Haven't eaten in 11 hrs. I am gonna have so much material to talk about with anorexic girls now
Seriously, I'm delusional. Idk how these models even walk on the runway
anyone who has a picture of a ferrari with the caption "mAh DreAM caR" is getting denied as my facebook friend.
Just stepped in shit. Not sure if its mine or the dog's. Get some of our friends on the way back from work and just have the intervention now. I will totally understand.
Home remedy for the herp. Black tea. I need to strap teabags to my wang.
don't think this is any sort of attachment thing but if I'm going to throw up regularly at your house, I'm going to keep a tooth brush there
we went from five shot glasses to three in one night. we lost 'badass' and gumbi, but the ninja turtle survived. courtney says to avoid any more casualties we're not allowed to use shot glasses past 1am. and we're not allowed to throw them
You just squeezed a person out of you and I'm drunks at 2PM. Our lives got traded and you know it and you're jealous.

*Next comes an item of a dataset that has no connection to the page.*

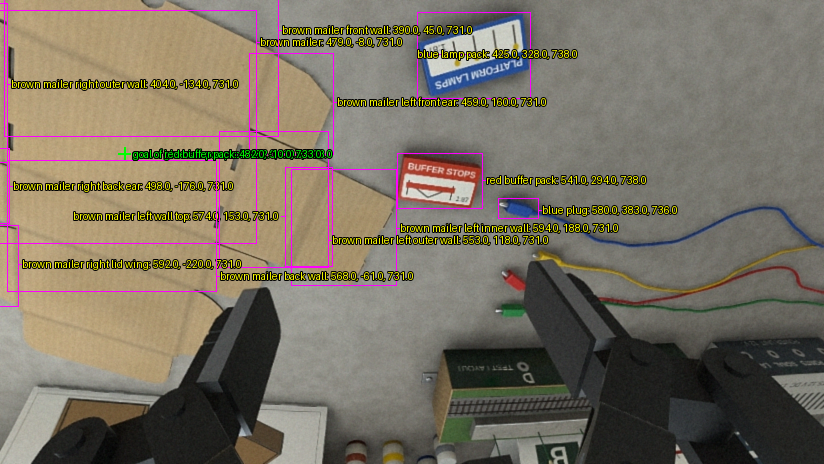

Male strippers are involved. You are coming
if you come you're not allowed to wear pants. if you arrive wearing pants you won't be wearing them long.
if happy hour never ends, you’ll never have to eat kale
I made an executive decision to rename my Resume file to something other than MONEYMONEYMONEY.
Once someone takes a shit in your toilet they are no longer a guest.
Jarrod's passed out on the chair with a cup of milk and I've been staring him down in an attempt to use telepathy to make him spill it. Attempts unsuccessful.
ever feel bored AND lazy?
I call it "awake" but yeah...
All I remember thinking is, why the fuck are there martians on the ceiling? And they were riding fruit. Like strawberries and shit.